LeetCode-in-All

73. Set Matrix Zeroes

Medium

Given an m x n integer matrix matrix, if an element is 0, set its entire row and column to 0’s, and return the matrix.

You must do it in place.

Example 1:

Input: matrix = [[1,1,1],[1,0,1],[1,1,1]]

Output: [[1,0,1],[0,0,0],[1,0,1]]

Example 2:

Input: matrix = [[0,1,2,0],[3,4,5,2],[1,3,1,5]]

Output: [[0,0,0,0],[0,4,5,0],[0,3,1,0]]

Constraints:

m == matrix.length
n == matrix[0].length
1 <= m, n <= 200
-2³¹ <= matrix[i][j] <= 2³¹ - 1

Follow up:

A straightforward solution using O(mn) space is probably a bad idea.
A simple improvement uses O(m + n) space, but still not the best solution.
Could you devise a constant space solution?

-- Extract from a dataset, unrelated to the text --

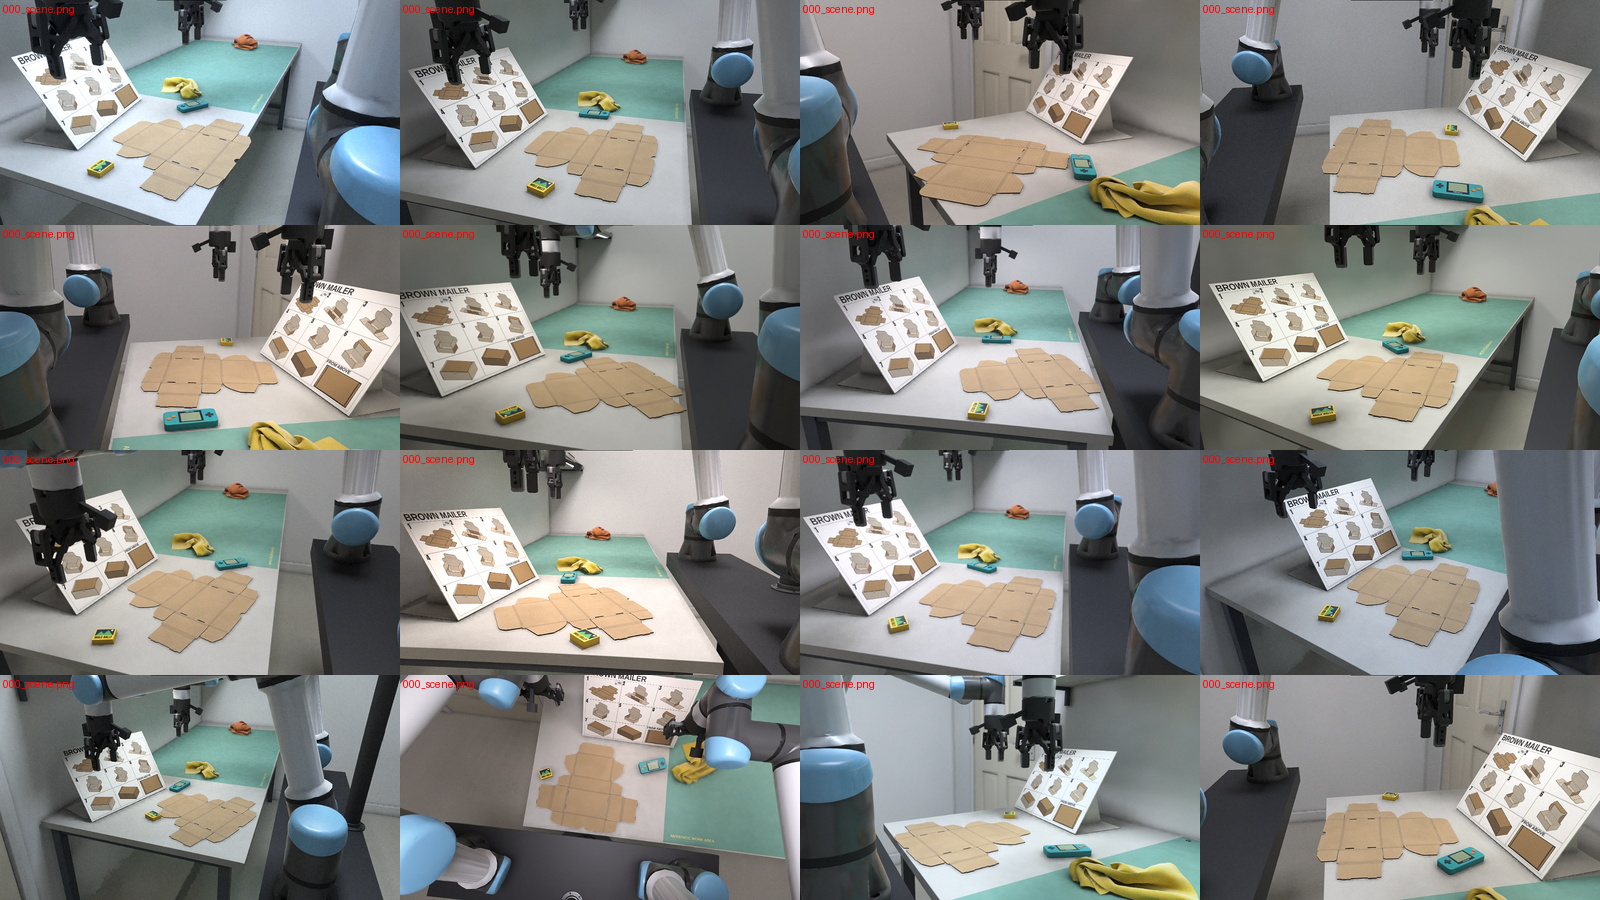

To solve this task using Python with a Solution class, you can follow these steps:

Define a class named Solution.
Inside the class, define a method named setZeroes that takes matrix as an input parameter.
Implement the logic to set entire rows and columns to zeros if any element in the row or column is zero.
Use two boolean arrays rows and cols to keep track of which rows and columns need to be zeroed out.
Iterate through the matrix and update the corresponding elements in the rows and cols arrays if any zero is encountered.
Iterate through the matrix again and set the entire row to zeros if the corresponding rows[i] is True, and set the entire column to zeros if the corresponding cols[j] is True.

Here’s the implementation:

class Solution:
    def setZeroes(self, matrix):
        """
        Do not return anything, modify matrix in-place instead.
        """
        m, n = len(matrix), len(matrix[0])
        rows, cols = [False] * m, [False] * n
        
        # Mark which rows and columns contain zeros
        for i in range(m):
            for j in range(n):
                if matrix[i][j] == 0:
                    rows[i] = True
                    cols[j] = True
        
        # Set entire rows and columns to zeros
        for i in range(m):
            for j in range(n):
                if rows[i] or cols[j]:
                    matrix[i][j] = 0

# Example usage:
solution = Solution()
matrix1 = \[\[1,1,1],[1,0,1],[1,1,1]]
solution.setZeroes(matrix1)
print(matrix1)  # Output: [[1,0,1],[0,0,0],[1,0,1]] 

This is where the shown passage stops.